Disabled skiing was a demonstration event at the Winter Olympic Games on two occasions, in 1984 and 1988. Afterwards, the Paralympic Games were held in the same location as the Olympics and it was judged that as a demonstration event it was redundant.
At the 1984 and 1988 Games, medals were awarded to the top three positions, but these medals were smaller in size and did not contribute to the overall medal count.

==1984 Winter Olympics==

At the 1984 Games in Sarajevo, four events in paralympic alpine skiing were contested, all for men only. Giant slalom races were held for four different standing disability classes.

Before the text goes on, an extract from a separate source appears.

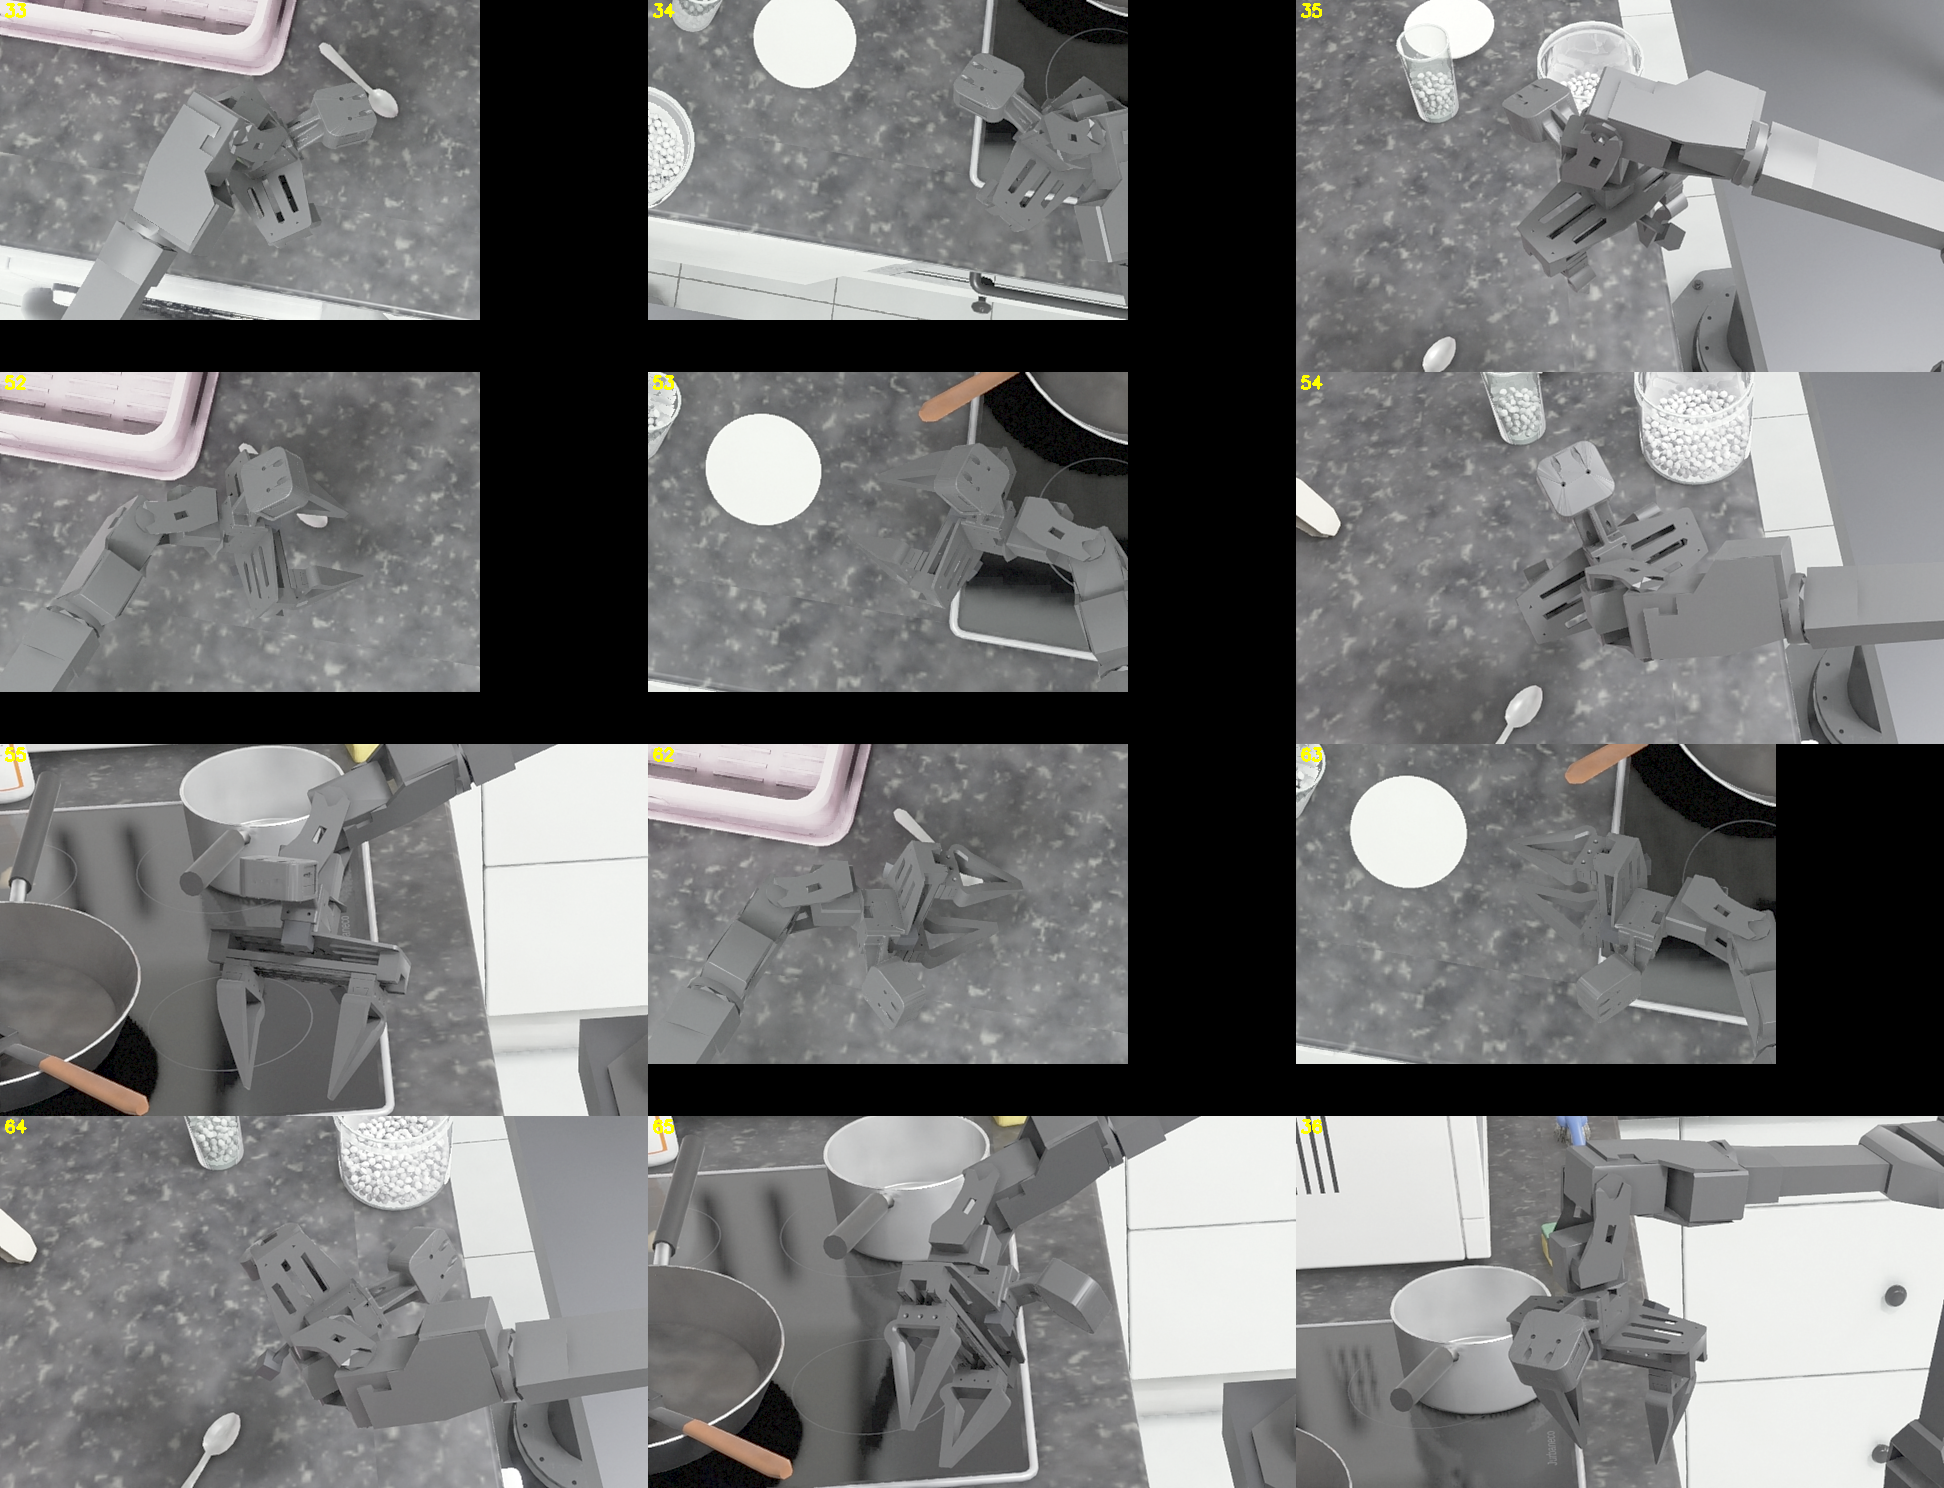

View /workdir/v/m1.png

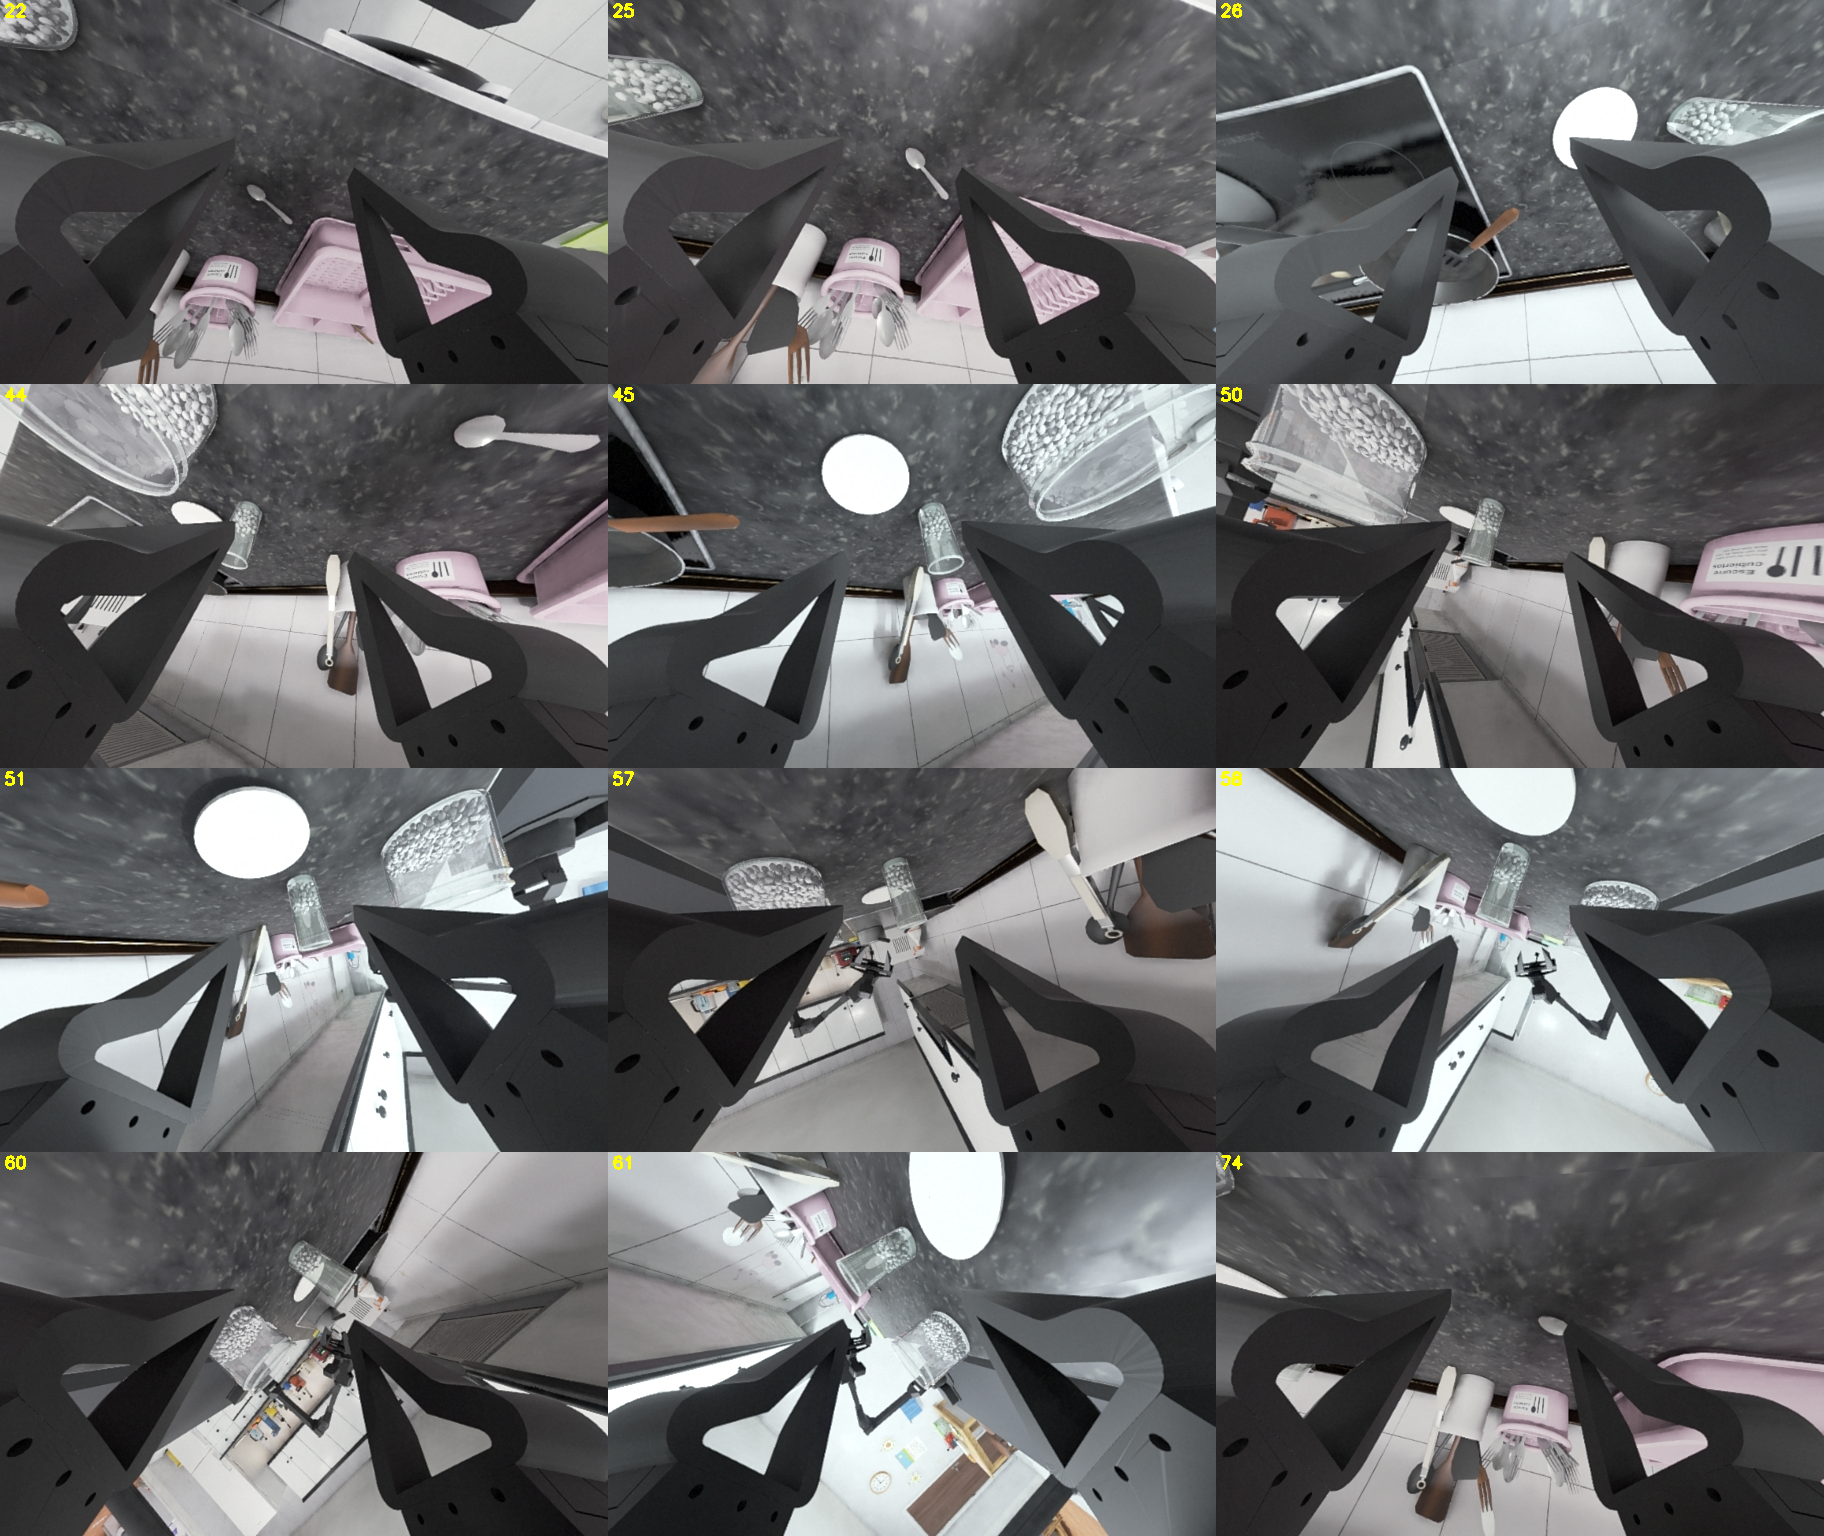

| Event | First | Second | Third |
|---|---|---|---|
| Giant slalom for above-the-knee amputees | Alexander Spitz (FRG) | Reiner Bergman (AUT) | David Jamison (USA) |
| Giant slalom for below-knee amputees | Markus Ramsauer (AUT) | Josef Meusburger (AUT) | Bill Latimer (USA) |
| Giant slalom for single-arm amputees | Paul Keukomm (SUI) | Dietmar Schweninger (AUT) | Rolf Heinzmann (SUI) |
| Giant slalom for double-arm amputees | Lars Lundström (SWE) | Felix Abele (FRG) | Cato Zahl Pedersen (NOR) |

==1988 Winter Olympics==

At the 1988 Games in Calgary, events were held in paralympic alpine skiing for both men and women (giant slalom for a single standing disability class), and in paralympic cross-country skiing for both men and women (5 km for the visually impaired).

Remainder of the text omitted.